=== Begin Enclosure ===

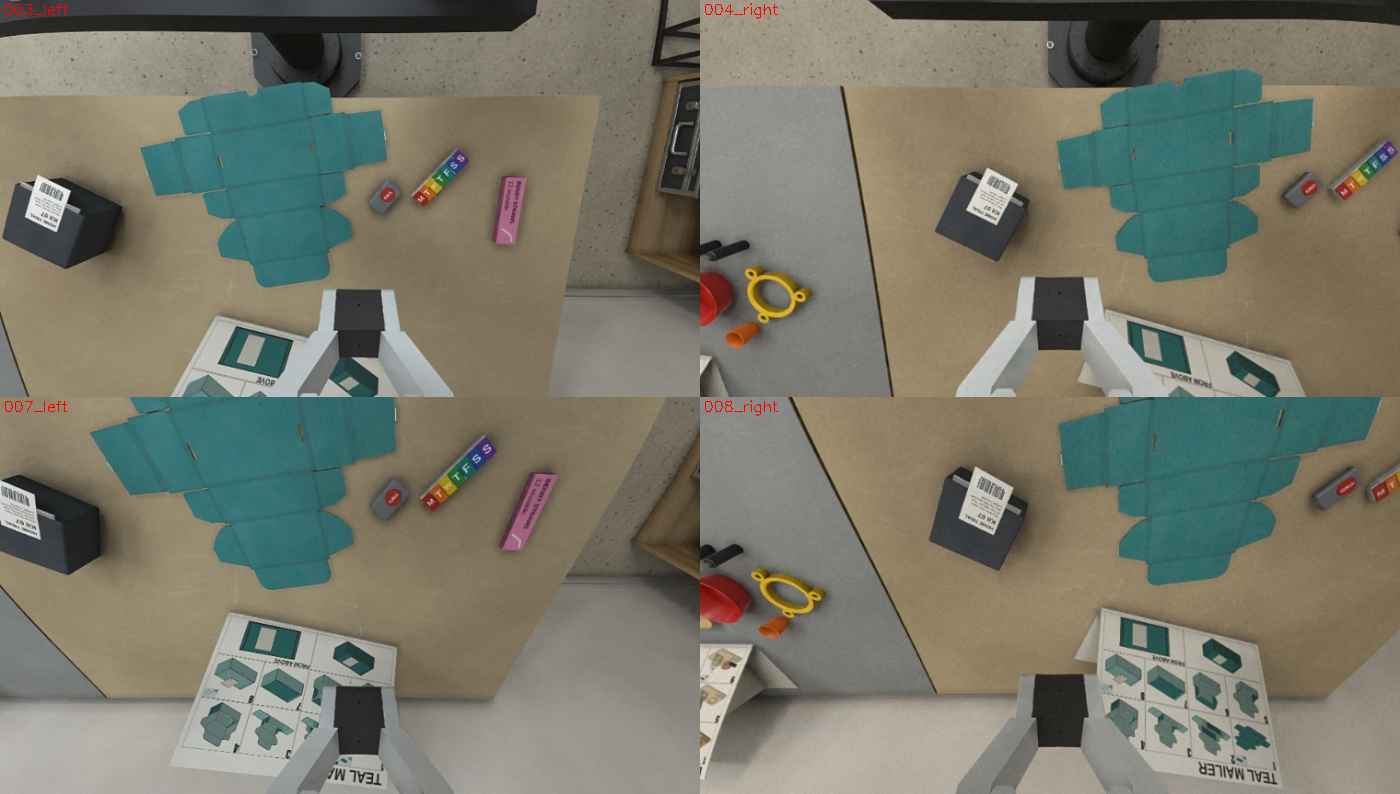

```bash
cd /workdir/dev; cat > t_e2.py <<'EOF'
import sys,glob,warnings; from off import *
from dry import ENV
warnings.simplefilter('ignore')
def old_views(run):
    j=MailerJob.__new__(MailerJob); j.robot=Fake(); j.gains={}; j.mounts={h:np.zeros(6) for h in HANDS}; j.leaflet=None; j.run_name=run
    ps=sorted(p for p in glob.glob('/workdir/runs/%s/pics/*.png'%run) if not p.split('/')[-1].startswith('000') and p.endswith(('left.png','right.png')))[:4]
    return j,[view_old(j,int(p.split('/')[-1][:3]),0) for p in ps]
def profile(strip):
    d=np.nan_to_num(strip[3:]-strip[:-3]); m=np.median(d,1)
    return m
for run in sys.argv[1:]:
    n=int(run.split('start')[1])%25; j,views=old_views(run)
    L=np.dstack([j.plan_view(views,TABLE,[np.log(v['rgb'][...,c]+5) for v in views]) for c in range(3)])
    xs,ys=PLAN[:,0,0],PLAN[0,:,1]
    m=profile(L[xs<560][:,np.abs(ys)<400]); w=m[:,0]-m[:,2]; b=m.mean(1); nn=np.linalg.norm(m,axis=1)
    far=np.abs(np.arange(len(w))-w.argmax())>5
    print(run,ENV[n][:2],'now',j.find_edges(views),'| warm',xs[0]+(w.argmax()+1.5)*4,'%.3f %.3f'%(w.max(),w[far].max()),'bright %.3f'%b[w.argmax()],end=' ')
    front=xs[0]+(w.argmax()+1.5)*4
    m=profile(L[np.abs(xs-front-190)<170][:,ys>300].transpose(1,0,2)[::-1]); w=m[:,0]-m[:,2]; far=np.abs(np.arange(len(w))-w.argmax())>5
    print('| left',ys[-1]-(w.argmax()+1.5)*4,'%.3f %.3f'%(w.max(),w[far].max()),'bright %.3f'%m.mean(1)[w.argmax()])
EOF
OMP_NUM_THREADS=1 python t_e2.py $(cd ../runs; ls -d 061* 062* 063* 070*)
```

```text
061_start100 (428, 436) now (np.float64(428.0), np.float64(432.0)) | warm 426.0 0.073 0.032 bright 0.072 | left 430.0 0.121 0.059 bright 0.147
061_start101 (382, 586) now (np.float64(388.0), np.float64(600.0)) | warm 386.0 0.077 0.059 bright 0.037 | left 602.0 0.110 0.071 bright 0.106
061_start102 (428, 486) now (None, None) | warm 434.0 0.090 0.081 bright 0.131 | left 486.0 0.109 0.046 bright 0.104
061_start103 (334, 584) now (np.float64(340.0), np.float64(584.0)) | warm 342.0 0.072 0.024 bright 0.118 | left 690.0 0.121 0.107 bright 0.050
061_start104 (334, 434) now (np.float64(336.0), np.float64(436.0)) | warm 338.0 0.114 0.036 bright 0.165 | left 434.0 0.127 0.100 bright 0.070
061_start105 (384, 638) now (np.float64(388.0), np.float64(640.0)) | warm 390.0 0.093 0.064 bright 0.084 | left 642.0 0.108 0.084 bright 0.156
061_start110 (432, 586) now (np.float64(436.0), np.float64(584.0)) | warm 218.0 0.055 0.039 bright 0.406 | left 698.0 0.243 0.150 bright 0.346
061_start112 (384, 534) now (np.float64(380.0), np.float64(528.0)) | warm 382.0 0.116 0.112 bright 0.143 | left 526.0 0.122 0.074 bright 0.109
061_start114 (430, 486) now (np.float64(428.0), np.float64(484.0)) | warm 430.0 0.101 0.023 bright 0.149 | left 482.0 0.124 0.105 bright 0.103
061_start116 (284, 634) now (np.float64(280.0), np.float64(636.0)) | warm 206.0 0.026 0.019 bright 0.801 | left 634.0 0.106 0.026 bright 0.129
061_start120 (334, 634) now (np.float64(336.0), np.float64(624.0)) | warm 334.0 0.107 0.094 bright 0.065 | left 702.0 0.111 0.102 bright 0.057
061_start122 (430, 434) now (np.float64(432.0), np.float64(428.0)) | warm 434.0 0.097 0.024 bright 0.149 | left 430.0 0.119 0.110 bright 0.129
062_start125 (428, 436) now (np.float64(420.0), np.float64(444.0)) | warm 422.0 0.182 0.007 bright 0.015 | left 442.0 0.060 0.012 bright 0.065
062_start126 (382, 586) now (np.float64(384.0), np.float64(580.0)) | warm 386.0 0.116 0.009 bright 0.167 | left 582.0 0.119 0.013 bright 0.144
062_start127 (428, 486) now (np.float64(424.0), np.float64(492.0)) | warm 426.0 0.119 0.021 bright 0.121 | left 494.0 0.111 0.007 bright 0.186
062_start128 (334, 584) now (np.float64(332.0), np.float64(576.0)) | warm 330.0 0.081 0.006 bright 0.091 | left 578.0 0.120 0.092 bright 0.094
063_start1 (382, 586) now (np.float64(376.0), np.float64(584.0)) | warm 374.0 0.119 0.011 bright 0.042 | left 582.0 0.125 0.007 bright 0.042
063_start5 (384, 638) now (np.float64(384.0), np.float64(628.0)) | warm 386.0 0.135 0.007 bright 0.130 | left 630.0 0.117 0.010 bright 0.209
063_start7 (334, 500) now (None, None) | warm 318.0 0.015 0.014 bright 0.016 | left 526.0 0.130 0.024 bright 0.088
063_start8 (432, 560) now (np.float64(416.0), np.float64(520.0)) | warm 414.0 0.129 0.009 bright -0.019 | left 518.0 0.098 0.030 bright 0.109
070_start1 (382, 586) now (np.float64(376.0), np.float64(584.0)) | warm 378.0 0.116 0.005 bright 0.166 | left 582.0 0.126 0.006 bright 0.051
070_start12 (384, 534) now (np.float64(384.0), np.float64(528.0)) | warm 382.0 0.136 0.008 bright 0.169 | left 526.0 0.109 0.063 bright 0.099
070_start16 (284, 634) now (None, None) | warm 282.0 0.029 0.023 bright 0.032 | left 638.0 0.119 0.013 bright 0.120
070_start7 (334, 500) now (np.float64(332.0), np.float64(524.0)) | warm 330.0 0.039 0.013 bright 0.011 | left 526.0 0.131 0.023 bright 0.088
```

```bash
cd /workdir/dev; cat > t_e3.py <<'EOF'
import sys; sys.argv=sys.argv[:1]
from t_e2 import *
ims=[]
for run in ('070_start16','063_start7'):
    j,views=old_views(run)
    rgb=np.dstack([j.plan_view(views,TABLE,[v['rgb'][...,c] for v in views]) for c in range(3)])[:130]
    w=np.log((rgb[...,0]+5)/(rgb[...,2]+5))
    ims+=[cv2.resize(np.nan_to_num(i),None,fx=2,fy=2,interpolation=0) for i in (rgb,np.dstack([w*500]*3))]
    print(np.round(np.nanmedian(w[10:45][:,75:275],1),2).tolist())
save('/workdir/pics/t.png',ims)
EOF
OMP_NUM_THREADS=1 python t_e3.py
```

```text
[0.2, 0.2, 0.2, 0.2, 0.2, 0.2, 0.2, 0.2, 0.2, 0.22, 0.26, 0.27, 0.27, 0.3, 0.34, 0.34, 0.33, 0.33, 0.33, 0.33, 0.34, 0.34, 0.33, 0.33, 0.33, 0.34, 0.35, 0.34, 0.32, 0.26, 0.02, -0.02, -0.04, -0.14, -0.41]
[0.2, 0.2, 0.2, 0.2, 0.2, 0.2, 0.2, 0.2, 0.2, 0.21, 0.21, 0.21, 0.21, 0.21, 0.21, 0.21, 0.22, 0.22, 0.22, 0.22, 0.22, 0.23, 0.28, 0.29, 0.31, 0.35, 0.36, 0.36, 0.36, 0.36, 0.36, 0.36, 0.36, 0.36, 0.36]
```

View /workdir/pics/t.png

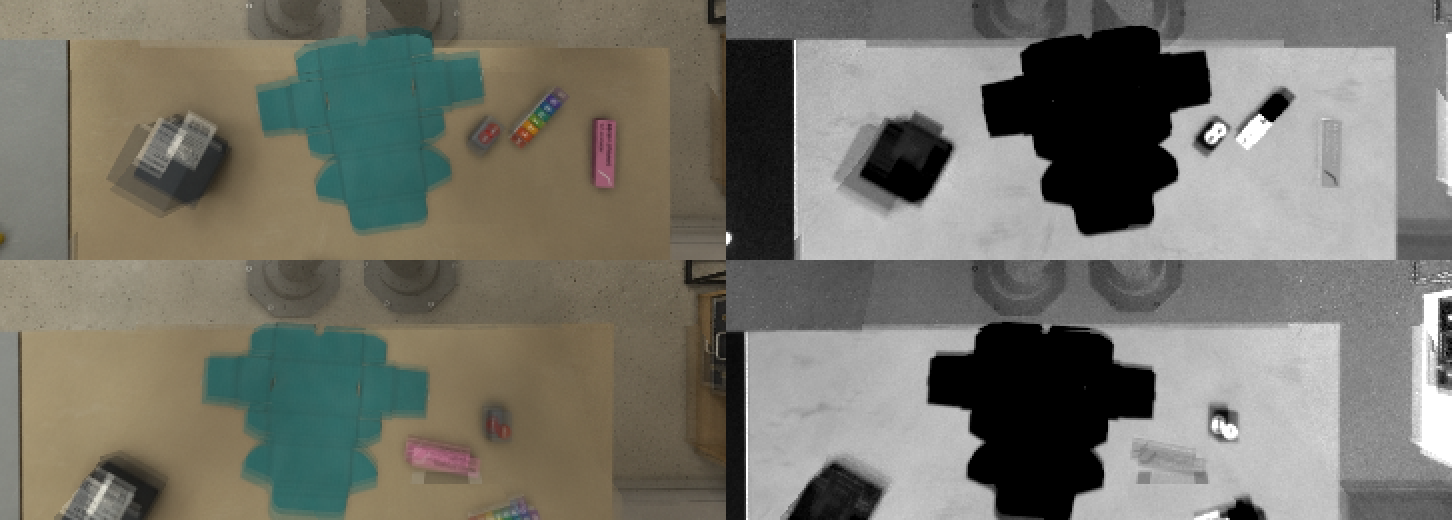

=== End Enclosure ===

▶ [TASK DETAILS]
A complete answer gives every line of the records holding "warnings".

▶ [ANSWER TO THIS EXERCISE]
import sys,glob,warnings; from off import *
warnings.simplefilter('ignore')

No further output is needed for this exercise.